ECLI:NL:RBZWB:2022:5956
Rechtbank Zeeland-West-Brabant
- Eerste aanleg - enkelvoudig
- Rechtspraak.nl
Beoordeling van het beroep tegen de weigering van het UWV om de ZW-uitkering te heropenen na beëindiging
In deze uitspraak van de Rechtbank Zeeland-West-Brabant op 12 oktober 2022, wordt het beroep van eiser tegen de weigering van het UWV om terug te komen op de beëindiging van zijn Ziektewet (ZW) uitkering beoordeeld. Eiser had zijn uitkering, die per 29 september 2017 was beëindigd, opnieuw aangevraagd, maar het UWV weigerde deze heropening met het argument dat er geen nieuwe feiten of omstandigheden waren die deze beslissing rechtvaardigden. Eiser had in eerdere correspondentie aangegeven dat hij lijdt aan chronisch vermoeidheidssyndroom (CVS), maar het UWV oordeelde dat deze informatie niet nieuw was en dat de eerdere beoordeling van zijn situatie niet veranderd zou zijn, zelfs als deze diagnose eerder was gesteld.
De rechtbank heeft de argumenten van eiser zorgvuldig overwogen, maar concludeert dat er geen nieuwe medische gegevens zijn ingediend die de eerdere beslissing van het UWV zouden kunnen ondermijnen. De verzekeringsarts van het UWV had eerder al rekening gehouden met vermoeidheidsklachten, en de rechtbank oordeelt dat de weigering om terug te komen op het eerdere besluit niet evident onredelijk is.

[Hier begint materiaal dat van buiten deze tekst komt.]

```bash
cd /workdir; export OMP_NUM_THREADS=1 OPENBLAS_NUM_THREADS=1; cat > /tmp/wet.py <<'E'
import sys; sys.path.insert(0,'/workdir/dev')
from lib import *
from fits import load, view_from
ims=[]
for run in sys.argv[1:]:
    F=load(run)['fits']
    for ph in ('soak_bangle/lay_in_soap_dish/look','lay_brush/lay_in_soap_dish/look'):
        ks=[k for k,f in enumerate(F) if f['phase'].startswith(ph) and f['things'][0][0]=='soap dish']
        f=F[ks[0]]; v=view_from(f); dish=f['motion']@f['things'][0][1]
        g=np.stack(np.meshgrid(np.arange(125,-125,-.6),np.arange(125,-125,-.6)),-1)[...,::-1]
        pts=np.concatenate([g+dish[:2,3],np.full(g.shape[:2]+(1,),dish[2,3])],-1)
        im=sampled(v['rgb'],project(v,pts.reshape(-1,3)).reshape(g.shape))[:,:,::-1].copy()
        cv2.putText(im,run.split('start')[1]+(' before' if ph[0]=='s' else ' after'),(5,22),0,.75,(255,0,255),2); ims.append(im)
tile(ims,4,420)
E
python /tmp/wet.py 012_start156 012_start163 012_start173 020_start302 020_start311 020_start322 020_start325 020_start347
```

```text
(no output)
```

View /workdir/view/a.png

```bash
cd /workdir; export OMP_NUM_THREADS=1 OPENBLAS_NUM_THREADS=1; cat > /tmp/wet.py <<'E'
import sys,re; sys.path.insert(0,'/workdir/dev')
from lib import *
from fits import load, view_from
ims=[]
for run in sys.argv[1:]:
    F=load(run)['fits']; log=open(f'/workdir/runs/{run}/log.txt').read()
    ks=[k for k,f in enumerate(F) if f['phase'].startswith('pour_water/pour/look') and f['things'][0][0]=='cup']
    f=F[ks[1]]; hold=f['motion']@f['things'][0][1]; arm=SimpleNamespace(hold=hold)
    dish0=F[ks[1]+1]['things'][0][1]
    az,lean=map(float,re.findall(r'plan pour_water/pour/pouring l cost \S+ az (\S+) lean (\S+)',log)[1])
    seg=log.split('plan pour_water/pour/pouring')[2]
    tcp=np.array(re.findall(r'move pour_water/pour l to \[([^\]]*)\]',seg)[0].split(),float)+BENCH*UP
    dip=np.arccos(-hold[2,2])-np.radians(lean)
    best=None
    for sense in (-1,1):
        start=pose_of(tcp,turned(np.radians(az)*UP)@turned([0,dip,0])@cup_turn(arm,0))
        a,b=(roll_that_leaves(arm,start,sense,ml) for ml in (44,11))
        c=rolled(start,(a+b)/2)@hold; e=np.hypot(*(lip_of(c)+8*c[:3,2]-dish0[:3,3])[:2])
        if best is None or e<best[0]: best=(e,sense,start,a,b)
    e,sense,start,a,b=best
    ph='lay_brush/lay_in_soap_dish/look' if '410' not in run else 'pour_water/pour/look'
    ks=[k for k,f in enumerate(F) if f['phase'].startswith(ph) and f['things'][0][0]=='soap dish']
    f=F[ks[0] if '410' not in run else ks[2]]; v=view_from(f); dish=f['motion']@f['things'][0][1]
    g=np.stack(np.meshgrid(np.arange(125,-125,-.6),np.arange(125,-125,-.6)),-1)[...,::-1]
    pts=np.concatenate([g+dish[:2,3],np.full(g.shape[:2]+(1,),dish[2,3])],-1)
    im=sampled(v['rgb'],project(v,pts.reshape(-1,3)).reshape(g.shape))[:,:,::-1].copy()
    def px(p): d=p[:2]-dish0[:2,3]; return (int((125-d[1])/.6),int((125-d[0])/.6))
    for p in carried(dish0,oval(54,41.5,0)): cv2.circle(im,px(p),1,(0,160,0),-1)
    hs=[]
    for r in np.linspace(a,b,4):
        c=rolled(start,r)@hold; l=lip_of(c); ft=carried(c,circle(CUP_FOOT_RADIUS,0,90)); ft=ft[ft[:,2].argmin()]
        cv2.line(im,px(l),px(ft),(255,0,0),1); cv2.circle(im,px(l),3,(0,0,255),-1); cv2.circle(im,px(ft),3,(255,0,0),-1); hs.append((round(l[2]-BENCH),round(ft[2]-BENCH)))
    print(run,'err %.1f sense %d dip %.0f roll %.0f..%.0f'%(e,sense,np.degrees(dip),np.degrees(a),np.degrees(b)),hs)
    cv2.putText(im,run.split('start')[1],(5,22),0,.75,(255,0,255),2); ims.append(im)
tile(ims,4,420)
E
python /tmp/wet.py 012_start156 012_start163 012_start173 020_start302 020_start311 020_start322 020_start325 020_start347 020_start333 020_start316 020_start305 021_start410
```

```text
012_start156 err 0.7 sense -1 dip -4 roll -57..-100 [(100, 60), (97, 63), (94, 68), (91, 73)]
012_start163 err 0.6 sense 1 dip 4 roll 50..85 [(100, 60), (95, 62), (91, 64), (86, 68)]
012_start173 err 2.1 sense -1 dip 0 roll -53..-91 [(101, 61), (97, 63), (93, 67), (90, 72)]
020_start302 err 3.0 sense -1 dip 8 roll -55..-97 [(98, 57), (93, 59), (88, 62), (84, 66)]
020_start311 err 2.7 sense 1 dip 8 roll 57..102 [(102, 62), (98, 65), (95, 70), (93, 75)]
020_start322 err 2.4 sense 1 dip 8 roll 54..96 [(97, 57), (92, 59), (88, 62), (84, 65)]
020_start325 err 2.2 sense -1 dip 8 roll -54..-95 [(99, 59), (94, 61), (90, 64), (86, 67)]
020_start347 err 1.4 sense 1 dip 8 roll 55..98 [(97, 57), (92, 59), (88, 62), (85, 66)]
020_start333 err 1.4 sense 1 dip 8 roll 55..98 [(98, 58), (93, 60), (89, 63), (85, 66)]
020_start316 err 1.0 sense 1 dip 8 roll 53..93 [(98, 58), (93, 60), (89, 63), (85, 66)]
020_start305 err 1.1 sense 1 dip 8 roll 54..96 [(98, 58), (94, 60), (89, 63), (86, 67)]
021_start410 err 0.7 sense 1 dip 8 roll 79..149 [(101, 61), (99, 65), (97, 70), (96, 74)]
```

Daarom wordt het beroep ongegrond verklaard, en krijgt eiser geen proceskostenvergoeding of terugbetaling van griffierecht.
Deze uitspraak benadrukt het belang van nieuwe feiten of veranderde omstandigheden in bestuursrechtelijke procedures, en bevestigt dat het bestuursorgaan in staat is om eerdere besluiten te heroverwegen, maar alleen als er daadwerkelijk nieuwe informatie wordt gepresenteerd die relevant is voor de zaak.